А тем более легкомысленно было бы объяснять поэту его стихи. Я пытаюсь объяснить их самому себе, а заодно читателю, пользуясь открытой формой этого послания.
Я представляю себе Ваш юбилейный вечер, где я бы зачитал этот адрес-кентавр, помесь литературного эссе и дружеского послания. Но вечера не будет, а если бы и был, отправитель этого письма будет находиться в день Вашего 50-летия по другую сторону Атлантики, на нашей с Вами географической родине.
Другой вопрос, на который я отвечу не фразой или несколькими, а всем этим письмом – почему, приступая к нему, я испытывал некоторую оторопь?
Чувство ответственности перед Вами, живым классиком? Вряд ли – профессиональный критик адресует свой опус читателям, а не герою, даже если формально обращается к нему – Вы занимаете особое место в читательской аудитории, но не привилегированное. Тогда, возможно, боязнь повторов, ибо только в последнее время я напечатал о Вас две статьи, на очереди следующая, да и вышедший сейчас, после пятнадцатилетнего лежания в письменном столе, мой «Роман с эпиграфами» («Три еврея») посвящен Вашей судьбе, вдохновлен Вашими стихами и приурочен издателем к Вашему юбилею. Однако и это не причина, потому что сделанное Вами в литературе так велико, обширно, ветвисто, сюжетно и жанрово разнообразно, что возвраты к Вашим стихам и прозе понуждают к новым раздумьям, которые читатель-критик вовсе не обязан держать запертыми в голове, но может доверить бумаге, самому прочному в мире материалу – куда там граниту или прославленному Вами мрамору!
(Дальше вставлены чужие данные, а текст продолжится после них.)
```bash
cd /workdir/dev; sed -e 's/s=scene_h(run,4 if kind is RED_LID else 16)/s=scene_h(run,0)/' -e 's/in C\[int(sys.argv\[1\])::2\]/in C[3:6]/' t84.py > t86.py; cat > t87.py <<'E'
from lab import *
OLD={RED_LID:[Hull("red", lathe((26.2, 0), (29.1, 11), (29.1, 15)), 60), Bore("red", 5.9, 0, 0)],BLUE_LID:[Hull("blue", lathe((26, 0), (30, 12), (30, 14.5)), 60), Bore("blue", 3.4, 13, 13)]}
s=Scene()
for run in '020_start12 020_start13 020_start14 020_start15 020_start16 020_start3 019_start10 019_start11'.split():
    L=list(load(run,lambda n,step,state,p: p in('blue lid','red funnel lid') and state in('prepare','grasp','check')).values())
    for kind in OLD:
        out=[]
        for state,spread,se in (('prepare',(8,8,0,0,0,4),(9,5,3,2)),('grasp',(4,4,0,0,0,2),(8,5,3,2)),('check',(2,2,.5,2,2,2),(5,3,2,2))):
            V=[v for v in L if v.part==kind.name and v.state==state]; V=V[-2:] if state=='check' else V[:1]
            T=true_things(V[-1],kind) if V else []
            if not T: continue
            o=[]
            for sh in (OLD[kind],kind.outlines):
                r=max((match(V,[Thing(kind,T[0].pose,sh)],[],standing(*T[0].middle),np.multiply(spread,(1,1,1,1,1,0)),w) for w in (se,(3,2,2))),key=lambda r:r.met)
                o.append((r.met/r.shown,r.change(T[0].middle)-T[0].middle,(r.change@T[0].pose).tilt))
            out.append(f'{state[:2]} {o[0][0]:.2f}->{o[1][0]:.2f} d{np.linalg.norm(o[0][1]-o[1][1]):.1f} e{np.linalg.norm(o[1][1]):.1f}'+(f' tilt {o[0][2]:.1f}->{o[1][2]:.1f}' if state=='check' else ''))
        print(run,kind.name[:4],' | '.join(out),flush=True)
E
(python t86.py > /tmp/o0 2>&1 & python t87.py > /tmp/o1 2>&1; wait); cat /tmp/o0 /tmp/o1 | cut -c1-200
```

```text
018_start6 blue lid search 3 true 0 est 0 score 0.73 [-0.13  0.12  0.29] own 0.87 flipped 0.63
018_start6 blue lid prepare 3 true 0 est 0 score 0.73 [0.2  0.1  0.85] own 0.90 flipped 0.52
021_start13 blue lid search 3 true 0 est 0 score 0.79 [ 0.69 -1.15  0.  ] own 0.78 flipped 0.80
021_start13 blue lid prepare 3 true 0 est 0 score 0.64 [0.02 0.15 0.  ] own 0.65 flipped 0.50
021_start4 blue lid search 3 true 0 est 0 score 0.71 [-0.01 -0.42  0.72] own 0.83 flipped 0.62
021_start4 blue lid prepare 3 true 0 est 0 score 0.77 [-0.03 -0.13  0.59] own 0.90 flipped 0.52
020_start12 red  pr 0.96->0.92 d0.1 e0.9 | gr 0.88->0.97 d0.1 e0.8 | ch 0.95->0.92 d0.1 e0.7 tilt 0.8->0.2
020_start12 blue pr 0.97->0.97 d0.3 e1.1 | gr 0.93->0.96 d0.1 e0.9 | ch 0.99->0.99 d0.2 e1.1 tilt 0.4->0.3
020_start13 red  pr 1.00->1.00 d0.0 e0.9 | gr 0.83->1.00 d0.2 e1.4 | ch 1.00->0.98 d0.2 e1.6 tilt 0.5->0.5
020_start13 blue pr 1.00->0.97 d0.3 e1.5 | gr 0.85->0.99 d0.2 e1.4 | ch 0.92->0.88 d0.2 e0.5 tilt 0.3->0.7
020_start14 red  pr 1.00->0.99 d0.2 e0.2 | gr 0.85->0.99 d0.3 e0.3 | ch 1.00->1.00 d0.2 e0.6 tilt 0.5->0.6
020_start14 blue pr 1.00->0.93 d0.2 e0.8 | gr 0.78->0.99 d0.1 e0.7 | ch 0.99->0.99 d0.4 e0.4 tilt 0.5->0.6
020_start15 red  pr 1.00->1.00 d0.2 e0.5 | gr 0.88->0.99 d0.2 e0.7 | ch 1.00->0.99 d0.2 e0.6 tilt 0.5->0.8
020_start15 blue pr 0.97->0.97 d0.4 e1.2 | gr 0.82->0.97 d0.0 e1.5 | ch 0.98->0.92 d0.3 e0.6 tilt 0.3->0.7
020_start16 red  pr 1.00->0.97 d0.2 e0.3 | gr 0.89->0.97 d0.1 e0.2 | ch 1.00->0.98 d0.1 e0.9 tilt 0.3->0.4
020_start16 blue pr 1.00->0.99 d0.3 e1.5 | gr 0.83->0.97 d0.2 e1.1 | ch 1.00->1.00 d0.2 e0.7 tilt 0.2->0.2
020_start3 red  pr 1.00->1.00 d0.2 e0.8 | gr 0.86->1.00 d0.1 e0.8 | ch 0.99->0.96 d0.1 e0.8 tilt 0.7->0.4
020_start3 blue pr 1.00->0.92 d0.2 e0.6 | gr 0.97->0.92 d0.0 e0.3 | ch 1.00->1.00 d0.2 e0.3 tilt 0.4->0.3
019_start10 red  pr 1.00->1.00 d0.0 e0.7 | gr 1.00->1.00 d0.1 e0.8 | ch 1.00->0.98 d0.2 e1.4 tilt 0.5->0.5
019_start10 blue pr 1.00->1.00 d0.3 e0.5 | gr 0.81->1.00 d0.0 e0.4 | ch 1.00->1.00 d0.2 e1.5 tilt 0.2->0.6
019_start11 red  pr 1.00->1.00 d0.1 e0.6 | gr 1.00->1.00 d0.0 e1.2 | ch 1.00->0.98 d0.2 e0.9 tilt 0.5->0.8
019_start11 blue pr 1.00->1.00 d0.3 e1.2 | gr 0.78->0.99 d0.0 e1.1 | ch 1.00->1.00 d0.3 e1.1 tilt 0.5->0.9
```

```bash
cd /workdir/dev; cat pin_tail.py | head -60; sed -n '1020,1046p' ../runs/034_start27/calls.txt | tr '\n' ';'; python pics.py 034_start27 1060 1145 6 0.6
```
Быть может, тогда разрыв между образами – литературным отщепенцем с явными признаками гениальности, каким я знал Вас в Ленинграде, и всемирно известным поэтом, нобелевским лауреатом, литературным мэтром, коим Вы теперь являетесь?
Что говорить, скачок и в самом деле головокружительный, но вряд ли такой уж неожиданный для тех, кто Вас знал прежде – даже когда Вы неприкаянно шатались по ленинградским улицам и самыми верными Вашими спутниками были агенты КГБ, и тогда в Вас ощущался (думаю, что и ими) мощный духовный потенциал, который был не ко двору в «отечестве белых головок» и пошел в бурный – чтобы не сказать, буйный рост, когда Вы «сменили империю»:
Этот шагпродиктован был тем, что несло горелымс четырех сторон – хоть живот крести;с точки зренья ворон, с пяти.
Дуя в полую дудку, что твой факир,я прошел сквозь строй янычар в зеленом,чуя яйцами холод их злых секир,как при входе в воду. И вот с соленымвкусом этой воды во рту,я пересек черту…
И годом раньше, в одном из сонетов к Марии Стюарт: «Во избежанье роковой черты, я пересек другую – горизонта, чье лезвие, Мари, острей ножа».